In this post we’ll cover how WASM can be used with Fluent Bit to extend Fluent Bit’s capabilities, enabling users to implement custom logic and functionalities. With the integration of WASM, Fluent Bit can address a range of unique and sophisticated use cases.
Below, we will delve into one such use case of dynamic log routing based on Kubernetes labels.
Prerequisites
- Kubernetes Cluster: We will deploy Fluent Bit in a Kubernetes cluster and ship logs of application containers inside Kubernetes. We will be using an EKS cluster, but any cluster will suffice.
- Kubectl and Helm CLI: Installed on your local machine.
- Golang (1.17 / 1.18): WASM plugins will be written using Golang.
- Tinygo (v0.24.0 or later): For building WASM programs.
- Familiarity with Fluent Bit concepts: Such as, inputs, outputs, parsers, and filters. If you’re unfamiliar with these concepts, please refer to the official documentation.
Understanding the Use Case
In enterprise environments there often arises a need to route application logs to multiple
destinations based on some criteria.
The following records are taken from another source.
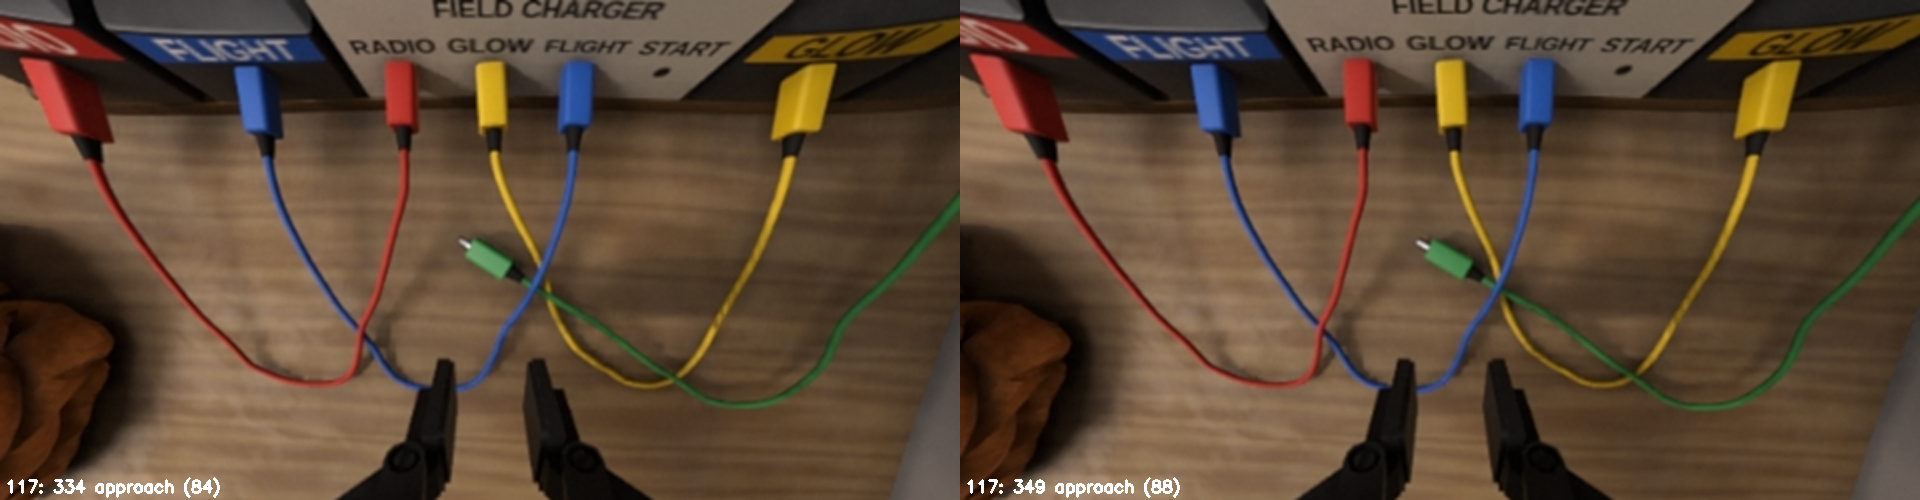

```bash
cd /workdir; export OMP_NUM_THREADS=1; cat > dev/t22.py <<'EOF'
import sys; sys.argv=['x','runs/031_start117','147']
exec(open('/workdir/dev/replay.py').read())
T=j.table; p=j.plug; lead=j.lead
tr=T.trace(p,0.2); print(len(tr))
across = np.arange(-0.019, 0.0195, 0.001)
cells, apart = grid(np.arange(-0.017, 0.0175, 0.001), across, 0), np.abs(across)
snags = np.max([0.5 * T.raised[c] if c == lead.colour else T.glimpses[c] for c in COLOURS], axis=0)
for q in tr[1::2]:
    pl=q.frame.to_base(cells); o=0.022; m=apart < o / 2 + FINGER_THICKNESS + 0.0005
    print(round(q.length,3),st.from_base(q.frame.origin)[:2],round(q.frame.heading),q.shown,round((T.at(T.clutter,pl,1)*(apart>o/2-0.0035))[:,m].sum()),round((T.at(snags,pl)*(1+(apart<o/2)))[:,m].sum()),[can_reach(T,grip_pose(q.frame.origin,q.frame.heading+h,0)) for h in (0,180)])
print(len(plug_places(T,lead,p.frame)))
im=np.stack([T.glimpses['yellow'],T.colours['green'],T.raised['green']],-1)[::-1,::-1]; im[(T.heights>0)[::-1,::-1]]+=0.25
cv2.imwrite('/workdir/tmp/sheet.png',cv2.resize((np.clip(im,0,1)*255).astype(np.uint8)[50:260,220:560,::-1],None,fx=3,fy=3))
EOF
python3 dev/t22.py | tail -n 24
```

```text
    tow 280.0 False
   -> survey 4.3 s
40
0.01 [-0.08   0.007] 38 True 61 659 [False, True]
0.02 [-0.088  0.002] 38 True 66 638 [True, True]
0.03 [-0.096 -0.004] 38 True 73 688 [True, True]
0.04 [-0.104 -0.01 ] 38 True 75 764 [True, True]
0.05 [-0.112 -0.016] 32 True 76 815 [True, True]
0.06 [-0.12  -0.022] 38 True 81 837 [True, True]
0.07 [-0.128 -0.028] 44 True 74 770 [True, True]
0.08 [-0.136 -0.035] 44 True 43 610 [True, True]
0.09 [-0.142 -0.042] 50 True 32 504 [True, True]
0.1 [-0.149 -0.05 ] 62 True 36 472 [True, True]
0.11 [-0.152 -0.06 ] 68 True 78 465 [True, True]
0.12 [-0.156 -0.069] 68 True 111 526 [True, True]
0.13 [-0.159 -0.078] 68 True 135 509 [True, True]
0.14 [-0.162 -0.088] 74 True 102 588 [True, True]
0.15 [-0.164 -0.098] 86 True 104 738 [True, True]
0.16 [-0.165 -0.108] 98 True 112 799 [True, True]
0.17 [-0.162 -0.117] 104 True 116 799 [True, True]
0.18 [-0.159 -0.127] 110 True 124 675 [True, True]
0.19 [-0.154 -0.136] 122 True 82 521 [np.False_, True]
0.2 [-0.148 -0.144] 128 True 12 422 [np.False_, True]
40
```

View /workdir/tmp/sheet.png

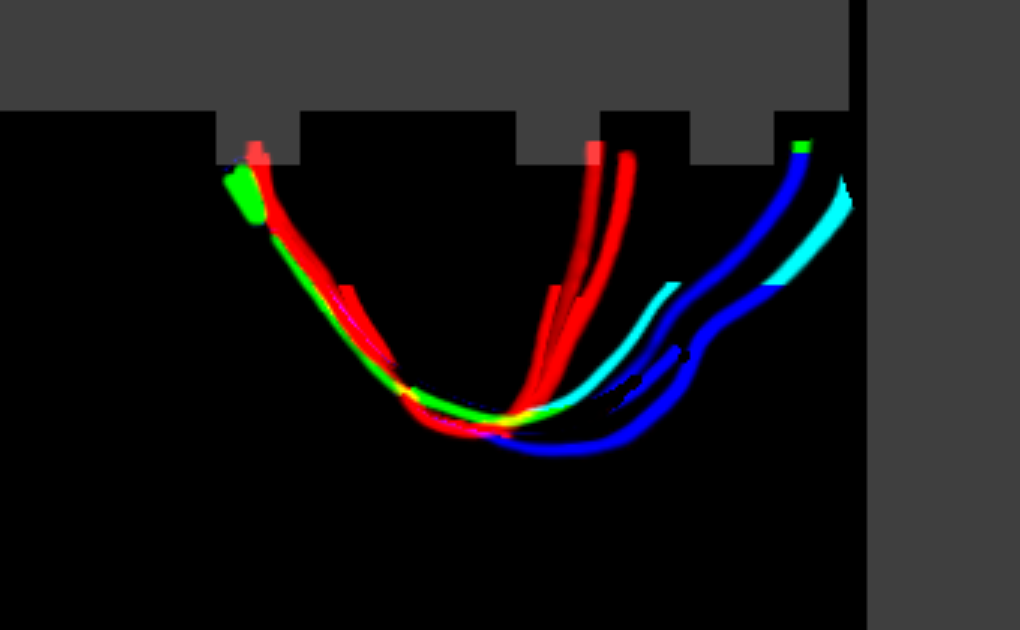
With Fluent Bit,
routing of logs is achieved
by configuring tag
and match
fields for each plugin.
For routing logs to multiple destinations based on some criteria, we need to configure the following
- An input plugin to read logs from all application containers with a generic
source
tag
. - Multiple output plugins (sending logs to different destinations) each with a
specific
match
value. - A filtering or transformation mechanism that examines the log record and modifies the source tag with an appropriate destination tag.
- A filter to add Kubernetes metadata to each log record. This metadata will be used to evaluate the destination tag.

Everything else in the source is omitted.